The long-term bullish thesis still stems from AI, particularly AI agents capable of performing tasks, invoking tools, and engaging in continuous interaction. Morgan Stanley expects in its report that related companies’ earnings growth could still exceed 35–40% by 2027, which is why it does not equate short-term pullbacks with the end of the cycle.
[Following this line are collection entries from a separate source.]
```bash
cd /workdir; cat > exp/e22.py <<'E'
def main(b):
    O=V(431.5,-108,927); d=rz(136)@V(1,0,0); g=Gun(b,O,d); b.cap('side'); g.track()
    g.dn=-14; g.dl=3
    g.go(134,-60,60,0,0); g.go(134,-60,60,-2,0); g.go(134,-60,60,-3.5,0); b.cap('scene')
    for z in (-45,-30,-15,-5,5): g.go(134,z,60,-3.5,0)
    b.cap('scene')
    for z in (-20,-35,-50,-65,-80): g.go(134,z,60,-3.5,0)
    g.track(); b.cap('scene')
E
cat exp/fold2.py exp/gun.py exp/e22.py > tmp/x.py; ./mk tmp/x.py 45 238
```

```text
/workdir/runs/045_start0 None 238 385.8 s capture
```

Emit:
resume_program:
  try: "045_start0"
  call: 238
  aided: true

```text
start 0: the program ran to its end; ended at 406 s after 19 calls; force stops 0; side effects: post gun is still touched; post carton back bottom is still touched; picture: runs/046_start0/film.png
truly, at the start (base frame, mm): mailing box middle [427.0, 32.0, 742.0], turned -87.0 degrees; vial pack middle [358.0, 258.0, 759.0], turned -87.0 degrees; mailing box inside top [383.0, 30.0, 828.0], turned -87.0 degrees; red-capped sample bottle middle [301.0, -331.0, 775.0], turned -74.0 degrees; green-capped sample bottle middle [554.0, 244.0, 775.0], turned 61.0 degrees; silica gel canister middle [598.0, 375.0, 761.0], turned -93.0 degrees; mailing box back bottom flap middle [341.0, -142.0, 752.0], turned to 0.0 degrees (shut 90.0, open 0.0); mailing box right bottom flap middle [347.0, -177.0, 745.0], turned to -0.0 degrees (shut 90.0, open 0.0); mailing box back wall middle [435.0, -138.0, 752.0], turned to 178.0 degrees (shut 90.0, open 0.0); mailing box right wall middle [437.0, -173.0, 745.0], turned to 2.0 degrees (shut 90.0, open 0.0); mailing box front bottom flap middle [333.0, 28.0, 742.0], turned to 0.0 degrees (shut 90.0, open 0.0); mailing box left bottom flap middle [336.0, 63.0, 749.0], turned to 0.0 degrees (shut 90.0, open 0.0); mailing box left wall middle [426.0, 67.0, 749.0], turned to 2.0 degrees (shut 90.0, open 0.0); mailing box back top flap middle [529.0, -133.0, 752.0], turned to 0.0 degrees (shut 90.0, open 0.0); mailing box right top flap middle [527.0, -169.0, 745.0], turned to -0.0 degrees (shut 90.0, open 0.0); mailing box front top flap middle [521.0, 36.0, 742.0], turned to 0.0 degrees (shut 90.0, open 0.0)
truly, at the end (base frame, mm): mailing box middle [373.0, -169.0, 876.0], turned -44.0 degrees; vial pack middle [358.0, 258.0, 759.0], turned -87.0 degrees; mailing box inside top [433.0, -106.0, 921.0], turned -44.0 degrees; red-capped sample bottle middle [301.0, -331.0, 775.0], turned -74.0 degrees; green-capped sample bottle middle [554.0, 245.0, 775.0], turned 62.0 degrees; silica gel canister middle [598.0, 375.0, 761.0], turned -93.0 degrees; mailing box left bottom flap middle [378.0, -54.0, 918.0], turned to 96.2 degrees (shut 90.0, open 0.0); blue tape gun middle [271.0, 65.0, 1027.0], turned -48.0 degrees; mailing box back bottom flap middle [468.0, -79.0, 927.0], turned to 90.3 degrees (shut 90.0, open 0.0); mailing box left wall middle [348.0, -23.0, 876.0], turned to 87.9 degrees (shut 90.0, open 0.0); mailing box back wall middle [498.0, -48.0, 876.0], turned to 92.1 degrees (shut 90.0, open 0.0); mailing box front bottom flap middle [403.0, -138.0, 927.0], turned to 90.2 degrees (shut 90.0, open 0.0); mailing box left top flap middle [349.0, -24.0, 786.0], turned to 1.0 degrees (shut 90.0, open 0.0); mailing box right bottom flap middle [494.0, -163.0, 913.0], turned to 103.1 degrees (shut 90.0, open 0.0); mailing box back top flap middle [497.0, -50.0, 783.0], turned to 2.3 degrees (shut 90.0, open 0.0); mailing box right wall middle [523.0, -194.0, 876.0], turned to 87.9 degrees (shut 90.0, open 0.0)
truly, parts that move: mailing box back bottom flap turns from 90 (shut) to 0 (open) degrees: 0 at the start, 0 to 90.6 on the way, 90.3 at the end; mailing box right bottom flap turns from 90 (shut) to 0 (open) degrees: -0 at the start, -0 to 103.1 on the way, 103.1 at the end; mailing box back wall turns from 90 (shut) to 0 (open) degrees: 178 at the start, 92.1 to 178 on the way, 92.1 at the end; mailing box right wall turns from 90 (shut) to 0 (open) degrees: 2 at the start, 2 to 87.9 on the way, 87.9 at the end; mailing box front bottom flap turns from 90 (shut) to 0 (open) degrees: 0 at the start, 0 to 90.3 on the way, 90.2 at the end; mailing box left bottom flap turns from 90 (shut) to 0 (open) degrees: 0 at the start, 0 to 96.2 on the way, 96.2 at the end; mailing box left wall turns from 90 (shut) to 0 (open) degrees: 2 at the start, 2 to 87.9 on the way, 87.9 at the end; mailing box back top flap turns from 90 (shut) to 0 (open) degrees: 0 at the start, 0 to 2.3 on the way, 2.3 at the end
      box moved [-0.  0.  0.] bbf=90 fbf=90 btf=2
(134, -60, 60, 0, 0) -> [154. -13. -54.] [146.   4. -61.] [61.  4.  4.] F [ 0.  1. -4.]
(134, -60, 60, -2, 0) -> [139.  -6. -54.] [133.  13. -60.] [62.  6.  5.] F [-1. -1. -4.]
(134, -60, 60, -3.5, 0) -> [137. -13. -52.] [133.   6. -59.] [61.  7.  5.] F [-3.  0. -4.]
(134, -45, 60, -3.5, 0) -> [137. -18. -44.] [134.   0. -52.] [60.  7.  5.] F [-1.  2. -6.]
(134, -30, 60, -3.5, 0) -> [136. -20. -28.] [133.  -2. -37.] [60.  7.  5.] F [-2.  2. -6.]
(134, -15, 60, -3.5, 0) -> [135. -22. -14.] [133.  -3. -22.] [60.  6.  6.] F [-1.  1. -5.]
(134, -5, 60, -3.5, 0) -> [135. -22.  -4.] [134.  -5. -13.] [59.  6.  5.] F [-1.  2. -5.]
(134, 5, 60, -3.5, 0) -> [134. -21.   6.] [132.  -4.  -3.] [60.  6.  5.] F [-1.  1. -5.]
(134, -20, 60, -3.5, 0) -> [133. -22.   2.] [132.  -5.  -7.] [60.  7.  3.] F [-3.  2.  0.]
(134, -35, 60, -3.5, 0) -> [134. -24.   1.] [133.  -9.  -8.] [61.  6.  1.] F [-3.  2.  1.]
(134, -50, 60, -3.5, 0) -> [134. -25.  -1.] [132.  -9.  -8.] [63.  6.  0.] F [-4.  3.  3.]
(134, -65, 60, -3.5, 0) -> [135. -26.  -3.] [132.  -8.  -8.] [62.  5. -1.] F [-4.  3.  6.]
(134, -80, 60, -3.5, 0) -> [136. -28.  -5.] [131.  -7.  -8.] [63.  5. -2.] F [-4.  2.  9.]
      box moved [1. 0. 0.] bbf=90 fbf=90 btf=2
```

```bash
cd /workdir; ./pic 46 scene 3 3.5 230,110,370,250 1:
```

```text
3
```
However, the debate around AI demand is shifting. Previously, the market largely bet on continued expansion in model training and inference scale, driving upward pressure on compute and memory demand. Now, some investors are concerned that after the third quarter, cloud providers may place greater emphasis on token savings, inference efficiency, open-source low-cost models, and the pressure on margins from chip inflation.
Another more sensitive issue: Do the largest AI spenders actually have sellable computing power, suggesting that early-stage infrastructure investments may have been temporarily excessive? This claim has not yet been conclusively proven, but it is enough to make the market more cautious ahead of major cloud providers’ earnings reports.
The current divergence in the memory market is not about whether AI demand will disappear immediately, but rather whether price increases, upward profit revisions, and customer capital expenditures can continue to reinforce each other. If AI supply chain earnings in Q2 remain favorable but guidance for Q3 begins to weaken, memory stocks may first undergo a round of valuation and positioning adjustments.
The memory cycle still unfolds against the backdrop of massive AI capital expenditures, but short-term trading has shifted from "how much prices have risen" to "how long the market will continue to believe in these price increases." Samsung and SK Hynix’s upcoming earnings guidance, cloud providers’ statements on capital spending, and the execution of long-term agreements will determine whether this correction is merely a pause in a bull market or the true beginning of a slowdown in the pace of gains.